Description
Keto Blueberry bread is a soft-textured sugar free quick bread that is not overly sweet. The flavor of the berries shines through and you will want to enjoy this for breakfast and as a treat for dessert.
Ingredients
- 2 cups fine milled almond flour, sifted
- 2 tablespoons coconut flour, sifted
- 1 1/2 teaspoons baking powder
- 1/2 teaspoon xanthan gum*
- 1/8 teaspoon salt
- 4 large eggs, room temperature
- 1/3 cup Allulose sweetener *
- 1/3 cup Swerve *
- 1/4 cup heavy cream, room temperature
- 3 tablespoons unsalted butter, softened to room temperature
- 1 teaspoon pure vanilla extract
- 3/4 cup blueberries *
Instructions
- Preheat oven to 350°F. Use a piece of parchment baking paper to line a 8 1/2 x 4 1/2 inch aluminum baking pan. Or you can spray pan with non-stick baking spray.
- Combine the flours, salt, baking powder and xanthan gum in a bowl.
- In a mixing bowl, use a mixer or whisk by hand, the eggs and sugar substitute until it begins to look frothy, with small bubbles, about 2 minutes.
- Mix in the heavy cream and vanilla.
- Pour in the flour mixture and mix until combined, about 1 minute.
- Add the softened butter and mix for 1 more minute.
- Spoon about 1/2-3/4 cup of plain batter onto the bottom of pan.
- Add the berries into remaining batter and gently fold into the batter with a spoon by hand.
- Pour the blueberry batter into the pan, smooth the top and gently tap on the counter to remove air bubbles.
- Bake for 45 minutes.

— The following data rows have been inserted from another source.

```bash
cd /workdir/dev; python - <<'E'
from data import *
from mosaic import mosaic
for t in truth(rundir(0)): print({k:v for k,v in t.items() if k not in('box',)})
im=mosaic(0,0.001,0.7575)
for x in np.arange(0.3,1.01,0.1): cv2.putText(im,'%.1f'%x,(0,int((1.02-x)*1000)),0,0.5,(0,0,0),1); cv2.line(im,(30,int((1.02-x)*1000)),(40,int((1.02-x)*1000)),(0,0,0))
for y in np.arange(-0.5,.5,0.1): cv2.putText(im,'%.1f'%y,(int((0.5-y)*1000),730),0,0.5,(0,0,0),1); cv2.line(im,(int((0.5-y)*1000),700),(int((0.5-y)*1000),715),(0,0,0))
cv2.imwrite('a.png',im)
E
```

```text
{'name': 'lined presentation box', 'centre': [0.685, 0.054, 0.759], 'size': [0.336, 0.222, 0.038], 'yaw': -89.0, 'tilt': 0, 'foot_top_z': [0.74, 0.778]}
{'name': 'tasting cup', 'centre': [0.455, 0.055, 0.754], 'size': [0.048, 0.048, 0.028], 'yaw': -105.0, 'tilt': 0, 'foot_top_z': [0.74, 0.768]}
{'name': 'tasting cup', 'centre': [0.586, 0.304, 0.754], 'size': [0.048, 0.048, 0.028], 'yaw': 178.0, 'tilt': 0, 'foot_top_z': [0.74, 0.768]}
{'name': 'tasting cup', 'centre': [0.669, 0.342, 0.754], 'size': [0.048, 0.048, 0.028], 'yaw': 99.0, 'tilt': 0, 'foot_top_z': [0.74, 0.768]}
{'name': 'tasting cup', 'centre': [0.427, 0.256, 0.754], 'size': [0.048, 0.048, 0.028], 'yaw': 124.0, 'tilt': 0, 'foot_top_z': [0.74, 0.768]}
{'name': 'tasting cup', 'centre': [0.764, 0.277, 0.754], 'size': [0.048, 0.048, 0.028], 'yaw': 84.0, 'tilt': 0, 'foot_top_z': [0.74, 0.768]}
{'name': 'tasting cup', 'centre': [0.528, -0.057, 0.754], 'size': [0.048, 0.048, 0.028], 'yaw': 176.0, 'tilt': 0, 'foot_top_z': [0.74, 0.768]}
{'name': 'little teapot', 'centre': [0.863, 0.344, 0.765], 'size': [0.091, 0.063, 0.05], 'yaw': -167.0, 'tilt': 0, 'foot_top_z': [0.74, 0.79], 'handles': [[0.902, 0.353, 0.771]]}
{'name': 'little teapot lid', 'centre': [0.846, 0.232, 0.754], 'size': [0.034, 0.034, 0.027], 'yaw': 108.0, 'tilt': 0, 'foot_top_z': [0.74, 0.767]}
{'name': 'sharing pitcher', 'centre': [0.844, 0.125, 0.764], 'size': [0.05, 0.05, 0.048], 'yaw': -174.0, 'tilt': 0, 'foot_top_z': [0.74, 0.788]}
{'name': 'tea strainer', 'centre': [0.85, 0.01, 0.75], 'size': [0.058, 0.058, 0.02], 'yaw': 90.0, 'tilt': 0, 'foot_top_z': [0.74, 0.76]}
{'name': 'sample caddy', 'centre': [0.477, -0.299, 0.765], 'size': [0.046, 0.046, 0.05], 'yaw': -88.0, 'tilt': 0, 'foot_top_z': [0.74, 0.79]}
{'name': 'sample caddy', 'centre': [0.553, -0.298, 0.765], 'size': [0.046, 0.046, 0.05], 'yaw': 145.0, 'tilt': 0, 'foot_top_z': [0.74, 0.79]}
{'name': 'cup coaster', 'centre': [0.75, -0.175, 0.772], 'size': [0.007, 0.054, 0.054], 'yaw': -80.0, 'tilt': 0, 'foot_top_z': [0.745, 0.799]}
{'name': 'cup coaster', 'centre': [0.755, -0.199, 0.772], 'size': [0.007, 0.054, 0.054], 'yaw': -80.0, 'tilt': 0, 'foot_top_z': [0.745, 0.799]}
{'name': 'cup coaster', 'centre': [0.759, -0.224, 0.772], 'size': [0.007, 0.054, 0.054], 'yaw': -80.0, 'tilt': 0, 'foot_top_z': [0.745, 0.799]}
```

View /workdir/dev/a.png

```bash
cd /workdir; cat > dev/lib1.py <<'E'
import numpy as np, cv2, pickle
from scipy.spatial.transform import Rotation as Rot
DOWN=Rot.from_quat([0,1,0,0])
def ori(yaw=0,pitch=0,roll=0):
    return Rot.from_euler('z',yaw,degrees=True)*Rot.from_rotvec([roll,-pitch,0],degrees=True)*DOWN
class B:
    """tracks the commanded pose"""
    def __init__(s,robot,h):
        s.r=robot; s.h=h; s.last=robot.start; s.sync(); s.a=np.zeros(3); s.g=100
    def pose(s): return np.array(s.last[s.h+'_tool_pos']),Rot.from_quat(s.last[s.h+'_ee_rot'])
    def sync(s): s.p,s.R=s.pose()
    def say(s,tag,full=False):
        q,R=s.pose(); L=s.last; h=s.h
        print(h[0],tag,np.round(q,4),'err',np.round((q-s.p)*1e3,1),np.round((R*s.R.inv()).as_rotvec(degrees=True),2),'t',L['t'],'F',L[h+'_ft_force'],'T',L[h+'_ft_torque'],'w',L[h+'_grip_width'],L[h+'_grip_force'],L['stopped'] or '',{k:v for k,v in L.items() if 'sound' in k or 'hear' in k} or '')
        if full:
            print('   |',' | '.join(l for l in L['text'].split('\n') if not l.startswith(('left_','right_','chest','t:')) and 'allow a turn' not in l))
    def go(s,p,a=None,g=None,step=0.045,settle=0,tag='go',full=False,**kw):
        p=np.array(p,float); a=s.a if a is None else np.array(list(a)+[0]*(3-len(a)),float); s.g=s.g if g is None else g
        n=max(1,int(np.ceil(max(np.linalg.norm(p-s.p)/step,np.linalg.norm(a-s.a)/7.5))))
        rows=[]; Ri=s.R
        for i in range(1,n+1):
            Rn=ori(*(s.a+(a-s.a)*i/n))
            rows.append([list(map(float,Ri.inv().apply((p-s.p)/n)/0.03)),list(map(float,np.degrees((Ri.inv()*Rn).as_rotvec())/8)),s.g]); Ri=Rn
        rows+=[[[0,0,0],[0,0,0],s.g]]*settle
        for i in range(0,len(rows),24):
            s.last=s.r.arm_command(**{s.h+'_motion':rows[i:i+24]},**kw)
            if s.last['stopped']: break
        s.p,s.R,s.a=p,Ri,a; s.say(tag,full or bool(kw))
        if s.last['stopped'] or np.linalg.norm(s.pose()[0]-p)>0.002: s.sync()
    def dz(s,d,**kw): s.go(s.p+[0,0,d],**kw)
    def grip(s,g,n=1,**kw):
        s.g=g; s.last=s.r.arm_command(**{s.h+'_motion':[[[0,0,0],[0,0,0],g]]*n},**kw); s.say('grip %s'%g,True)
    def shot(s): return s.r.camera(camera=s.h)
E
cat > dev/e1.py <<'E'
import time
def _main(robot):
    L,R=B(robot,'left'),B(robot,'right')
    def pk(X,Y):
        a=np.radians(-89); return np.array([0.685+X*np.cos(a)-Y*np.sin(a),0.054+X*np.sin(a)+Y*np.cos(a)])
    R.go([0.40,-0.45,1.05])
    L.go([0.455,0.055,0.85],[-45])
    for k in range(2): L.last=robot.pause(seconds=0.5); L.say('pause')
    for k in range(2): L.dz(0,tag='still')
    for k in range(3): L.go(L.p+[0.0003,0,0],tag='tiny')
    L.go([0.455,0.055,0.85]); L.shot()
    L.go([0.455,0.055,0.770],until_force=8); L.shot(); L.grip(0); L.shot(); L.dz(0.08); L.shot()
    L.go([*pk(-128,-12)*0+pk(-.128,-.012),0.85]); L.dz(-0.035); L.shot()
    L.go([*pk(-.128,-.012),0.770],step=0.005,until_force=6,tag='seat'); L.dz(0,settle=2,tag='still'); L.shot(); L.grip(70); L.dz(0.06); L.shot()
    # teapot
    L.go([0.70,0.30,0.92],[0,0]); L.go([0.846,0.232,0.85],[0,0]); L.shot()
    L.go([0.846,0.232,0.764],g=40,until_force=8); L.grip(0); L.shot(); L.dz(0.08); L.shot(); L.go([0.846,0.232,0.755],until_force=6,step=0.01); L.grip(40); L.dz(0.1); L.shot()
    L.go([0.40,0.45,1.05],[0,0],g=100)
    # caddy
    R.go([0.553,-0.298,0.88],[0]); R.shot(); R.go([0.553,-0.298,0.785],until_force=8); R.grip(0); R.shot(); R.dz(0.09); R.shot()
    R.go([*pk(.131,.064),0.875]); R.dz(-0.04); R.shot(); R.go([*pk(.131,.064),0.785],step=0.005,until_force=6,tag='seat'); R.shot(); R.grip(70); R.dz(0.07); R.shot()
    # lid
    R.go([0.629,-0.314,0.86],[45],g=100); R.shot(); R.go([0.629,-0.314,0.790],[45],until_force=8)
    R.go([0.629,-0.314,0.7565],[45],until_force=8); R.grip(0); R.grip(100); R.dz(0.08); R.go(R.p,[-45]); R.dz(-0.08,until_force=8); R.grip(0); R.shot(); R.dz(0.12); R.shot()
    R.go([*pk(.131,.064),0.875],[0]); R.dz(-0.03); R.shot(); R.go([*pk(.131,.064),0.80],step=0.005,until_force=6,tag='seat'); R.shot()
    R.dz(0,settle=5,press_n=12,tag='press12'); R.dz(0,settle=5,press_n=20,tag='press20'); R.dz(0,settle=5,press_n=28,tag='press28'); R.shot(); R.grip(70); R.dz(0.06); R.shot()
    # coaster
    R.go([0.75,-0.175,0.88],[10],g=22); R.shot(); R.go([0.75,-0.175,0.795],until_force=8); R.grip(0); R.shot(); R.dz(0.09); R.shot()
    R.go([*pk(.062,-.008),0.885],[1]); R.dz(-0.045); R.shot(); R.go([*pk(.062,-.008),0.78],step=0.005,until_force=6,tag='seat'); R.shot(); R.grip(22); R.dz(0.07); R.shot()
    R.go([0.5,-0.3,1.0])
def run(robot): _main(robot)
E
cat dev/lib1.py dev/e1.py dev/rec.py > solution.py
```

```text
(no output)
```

Test with a toothpick, bake a few minutes longer if needed.*
- Cool on a rack for 10 minutes, remove from pan and allow to fully cool before slicing.
- I sprinkled a bit of sugar free powdered sugar. You can also make a glaze if you prefer.
Notes
*Instead of the Allulose/Swerve combo, you can use 2/3-3/4 cup of your preferred sugar substitute. I always taste a bit of the batter for sweetness. I tend to add less at the start and add a tablespoon more if needed.
*Xanthan gum helps with texture but you can leave it out if you don't have any. No specialty store needed, you can buy a small tin in the grocery store. It keeps a long time in the pantry.
*Check on your bread about halfway through baking. If it seems to be browning too quickly, lightly cover the top with a piece of aluminum foil.
*The bread is done when there aren't any large crumbs on a toothpick. It should be just about clean.
*Cooling is important. If you slice the bread too soon and it may crumble apart.